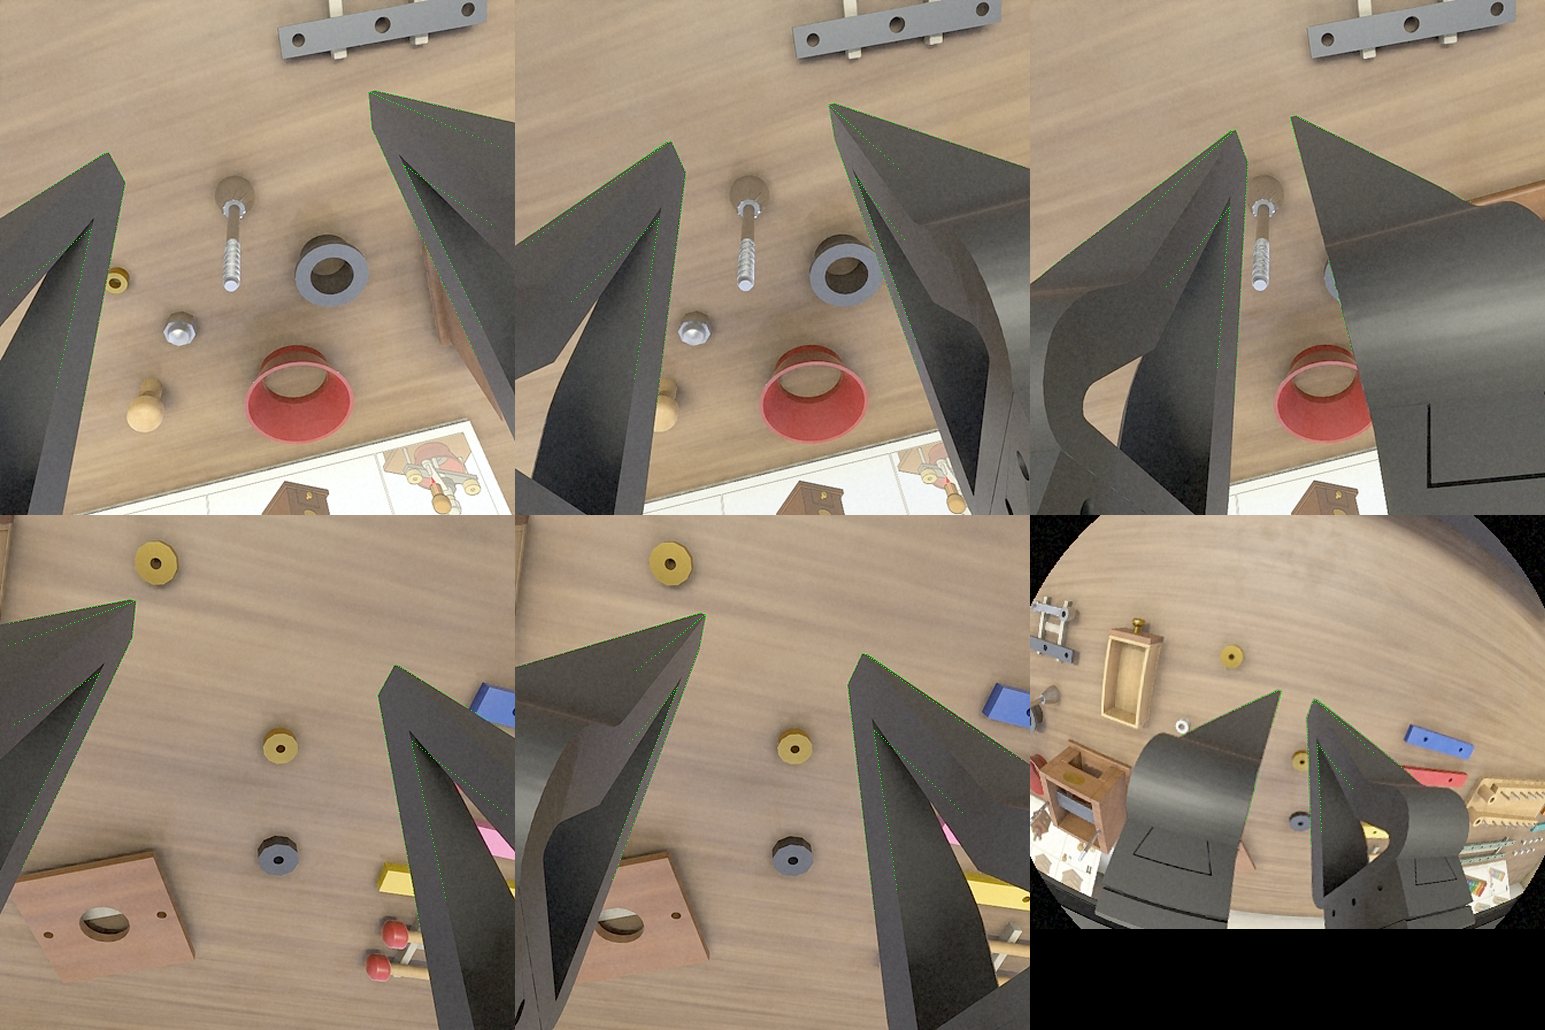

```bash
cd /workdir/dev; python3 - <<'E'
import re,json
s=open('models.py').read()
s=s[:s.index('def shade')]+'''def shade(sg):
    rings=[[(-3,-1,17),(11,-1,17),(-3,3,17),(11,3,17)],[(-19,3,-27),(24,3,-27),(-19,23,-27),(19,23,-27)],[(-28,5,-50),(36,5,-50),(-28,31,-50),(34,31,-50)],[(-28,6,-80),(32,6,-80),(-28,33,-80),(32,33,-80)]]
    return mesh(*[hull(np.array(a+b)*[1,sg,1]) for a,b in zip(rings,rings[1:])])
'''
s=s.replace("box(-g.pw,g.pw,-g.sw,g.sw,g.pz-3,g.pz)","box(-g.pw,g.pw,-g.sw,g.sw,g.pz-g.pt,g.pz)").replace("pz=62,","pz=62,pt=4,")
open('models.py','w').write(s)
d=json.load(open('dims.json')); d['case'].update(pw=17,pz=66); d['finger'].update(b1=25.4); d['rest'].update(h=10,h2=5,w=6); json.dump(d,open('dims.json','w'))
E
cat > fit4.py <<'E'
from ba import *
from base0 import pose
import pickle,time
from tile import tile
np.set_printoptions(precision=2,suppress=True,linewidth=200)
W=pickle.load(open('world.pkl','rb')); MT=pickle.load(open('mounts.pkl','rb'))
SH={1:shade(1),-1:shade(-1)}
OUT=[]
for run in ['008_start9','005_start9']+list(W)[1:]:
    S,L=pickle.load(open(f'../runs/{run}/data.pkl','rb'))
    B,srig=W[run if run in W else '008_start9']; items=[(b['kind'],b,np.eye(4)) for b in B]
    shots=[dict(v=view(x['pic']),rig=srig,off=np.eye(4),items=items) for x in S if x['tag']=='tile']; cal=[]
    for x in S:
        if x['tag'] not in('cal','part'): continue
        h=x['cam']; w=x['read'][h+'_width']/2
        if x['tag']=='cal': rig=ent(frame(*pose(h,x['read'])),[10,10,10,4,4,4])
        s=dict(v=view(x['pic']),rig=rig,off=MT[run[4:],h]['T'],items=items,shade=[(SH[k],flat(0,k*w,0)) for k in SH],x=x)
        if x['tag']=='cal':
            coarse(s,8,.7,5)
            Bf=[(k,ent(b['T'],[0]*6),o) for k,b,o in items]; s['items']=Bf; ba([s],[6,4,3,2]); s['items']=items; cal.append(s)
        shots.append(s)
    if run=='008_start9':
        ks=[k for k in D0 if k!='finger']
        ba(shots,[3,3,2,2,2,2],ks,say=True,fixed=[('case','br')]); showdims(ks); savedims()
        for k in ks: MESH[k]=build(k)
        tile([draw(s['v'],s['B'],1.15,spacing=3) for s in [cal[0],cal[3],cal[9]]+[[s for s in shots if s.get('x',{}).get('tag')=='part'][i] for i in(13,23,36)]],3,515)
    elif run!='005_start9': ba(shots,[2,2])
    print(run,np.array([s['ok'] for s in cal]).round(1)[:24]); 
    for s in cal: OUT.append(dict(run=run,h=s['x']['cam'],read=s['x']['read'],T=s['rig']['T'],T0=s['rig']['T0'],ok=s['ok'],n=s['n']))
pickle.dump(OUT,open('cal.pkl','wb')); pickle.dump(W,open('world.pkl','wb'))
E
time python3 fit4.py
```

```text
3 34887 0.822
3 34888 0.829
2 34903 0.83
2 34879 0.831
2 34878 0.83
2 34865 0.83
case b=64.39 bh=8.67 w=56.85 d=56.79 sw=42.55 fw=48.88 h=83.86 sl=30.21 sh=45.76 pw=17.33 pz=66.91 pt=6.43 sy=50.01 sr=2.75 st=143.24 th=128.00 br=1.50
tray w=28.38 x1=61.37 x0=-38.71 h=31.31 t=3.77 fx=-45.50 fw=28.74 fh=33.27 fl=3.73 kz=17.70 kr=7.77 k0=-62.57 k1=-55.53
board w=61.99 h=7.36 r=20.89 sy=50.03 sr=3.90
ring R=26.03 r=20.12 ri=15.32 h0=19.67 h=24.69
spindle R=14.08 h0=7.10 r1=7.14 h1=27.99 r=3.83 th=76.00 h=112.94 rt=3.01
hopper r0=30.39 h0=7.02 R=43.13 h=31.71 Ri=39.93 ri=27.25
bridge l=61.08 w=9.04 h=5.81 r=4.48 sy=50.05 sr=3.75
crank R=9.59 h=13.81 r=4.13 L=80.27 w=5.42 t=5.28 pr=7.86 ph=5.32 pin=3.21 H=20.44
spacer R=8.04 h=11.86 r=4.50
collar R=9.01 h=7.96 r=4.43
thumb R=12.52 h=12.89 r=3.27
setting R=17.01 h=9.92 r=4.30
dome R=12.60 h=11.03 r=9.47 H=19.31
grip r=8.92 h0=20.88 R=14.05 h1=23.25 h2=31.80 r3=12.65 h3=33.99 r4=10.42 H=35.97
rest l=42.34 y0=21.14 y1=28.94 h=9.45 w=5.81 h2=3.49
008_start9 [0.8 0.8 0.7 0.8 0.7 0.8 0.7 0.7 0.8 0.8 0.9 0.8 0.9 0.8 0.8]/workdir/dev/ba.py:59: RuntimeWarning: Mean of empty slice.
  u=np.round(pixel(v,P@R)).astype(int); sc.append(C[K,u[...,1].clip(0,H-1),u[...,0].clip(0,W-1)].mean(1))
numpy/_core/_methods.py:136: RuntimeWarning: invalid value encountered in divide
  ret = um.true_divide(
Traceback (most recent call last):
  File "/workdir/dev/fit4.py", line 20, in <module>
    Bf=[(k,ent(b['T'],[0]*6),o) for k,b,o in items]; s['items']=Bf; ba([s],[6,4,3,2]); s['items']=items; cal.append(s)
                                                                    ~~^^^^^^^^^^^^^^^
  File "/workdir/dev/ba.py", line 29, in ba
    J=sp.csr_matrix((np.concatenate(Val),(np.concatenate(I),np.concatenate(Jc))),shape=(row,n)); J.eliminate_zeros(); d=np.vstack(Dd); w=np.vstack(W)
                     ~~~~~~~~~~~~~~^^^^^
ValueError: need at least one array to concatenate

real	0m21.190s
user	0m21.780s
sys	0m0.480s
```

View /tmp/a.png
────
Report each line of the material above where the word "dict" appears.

    shots=[dict(v=view(x['pic']),rig=srig,off=np.eye(4),items=items) for x in S if x['tag']=='tile']; cal=[]
        s=dict(v=view(x['pic']),rig=rig,off=MT[run[4:],h]['T'],items=items,shade=[(SH[k],flat(0,k*w,0)) for k in SH],x=x)
    for s in cal: OUT.append(dict(run=run,h=s['x']['cam'],read=s['x']['read'],T=s['rig']['T'],T0=s['rig']['T0'],ok=s['ok'],n=s['n']))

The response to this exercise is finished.